Den Krankenhäusern steht aber neben den schon bestehenden Bürokratielasten neues Ungemach ins Haus. Der Minister hat die minutengenaue Dokumentation und Zuordnung von ärztlichen Leistungen zu jeder Leistungsgruppe beschlossen. „Das bedeutet, dass jeder Arzt und jede Ärztin zukünftig genau angeben müssen, wie viel Zeit pro Tag welcher Leistungsgruppe zugeordnet ist. Da aber Leistungsgruppe nicht gleich Abteilung ist, kann alleine schon bei einer Visite in einem Zimmer mit drei Patienten die aufgewendete Zeit verschiedenen Leistungsgruppen zugeordnet werden.

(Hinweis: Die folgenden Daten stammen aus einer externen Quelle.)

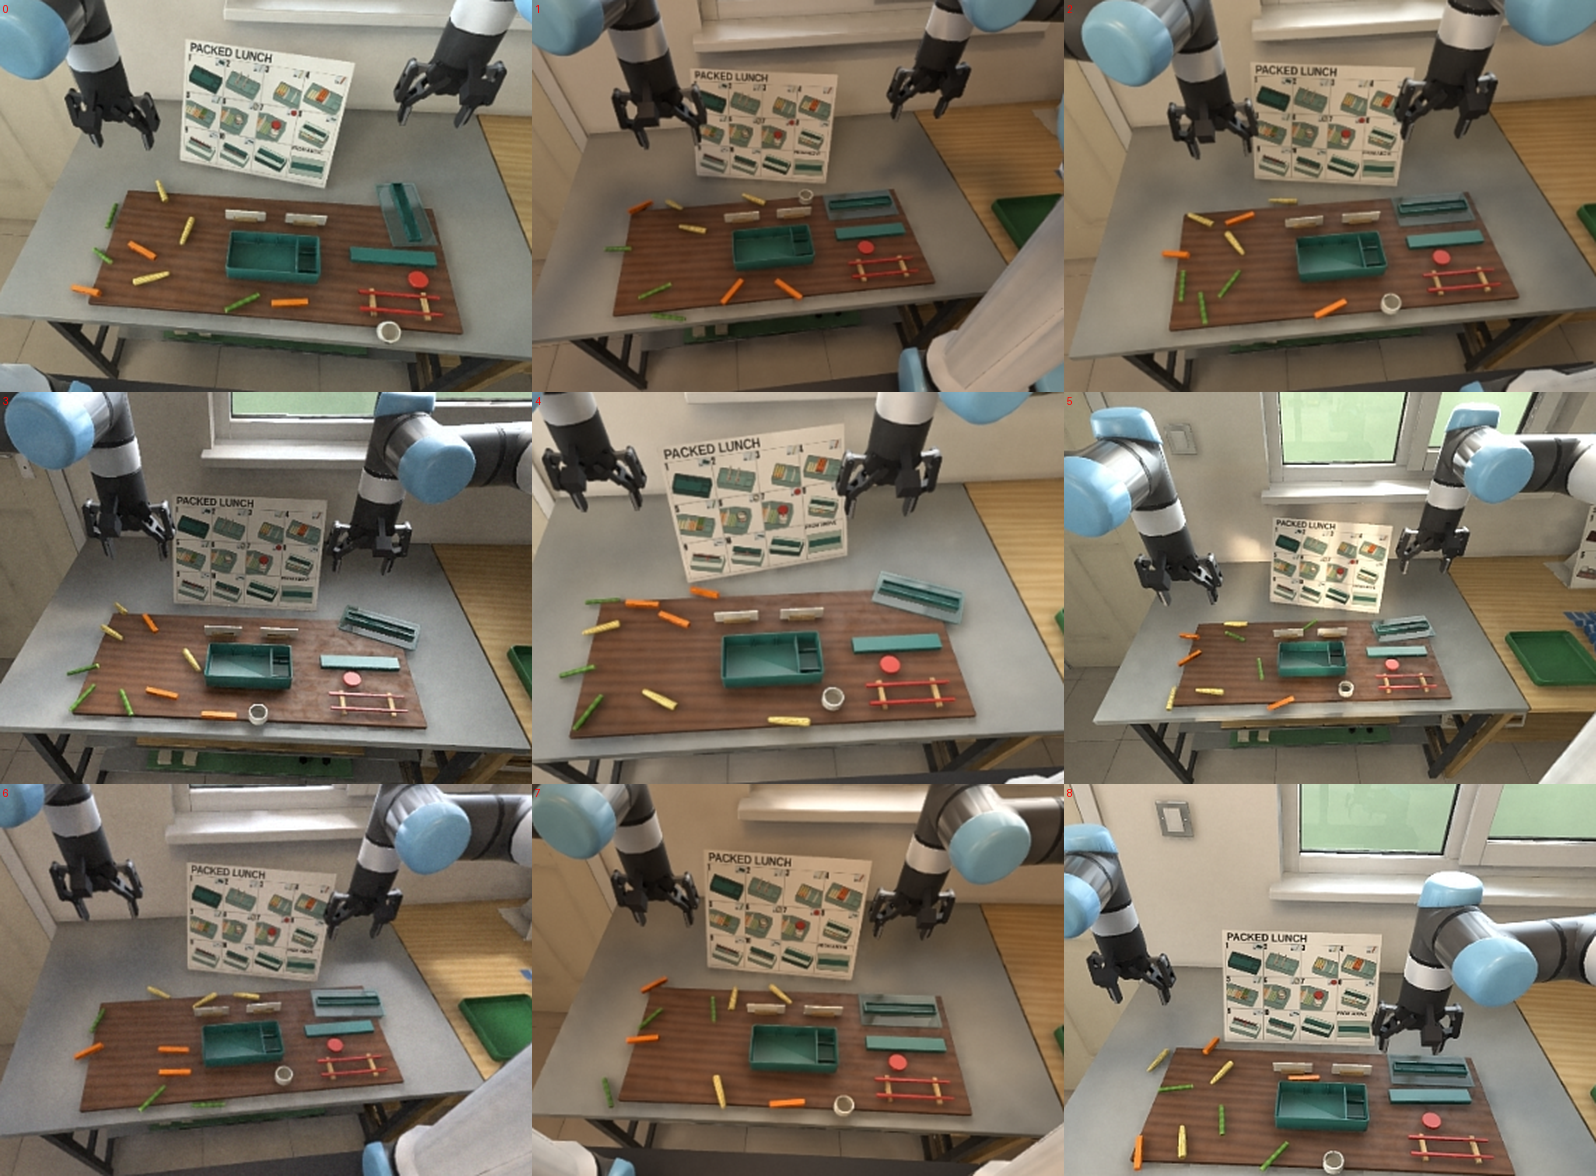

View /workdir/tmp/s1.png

Alleine diesen Wahnsinn muss man umgehend stoppen. Eine derartige Dokumentationspflicht trägt nichts zu einer qualitativ hochwertigen Versorgung bei, sie bedeutet zusätzliche Bürokratie und frustriert die Ärztinnen und Ärzte. Flächendeckend protestieren die betroffenen Medizinerinnen und Mediziner bereits gegen diesen unsinnigen Mehraufwand. Mit diesen neuen Dokumentationspflichten verschärft Minister Lauterbach die Bürokratie, ganz entgegen seiner Ankündigungen,“ so Gaß.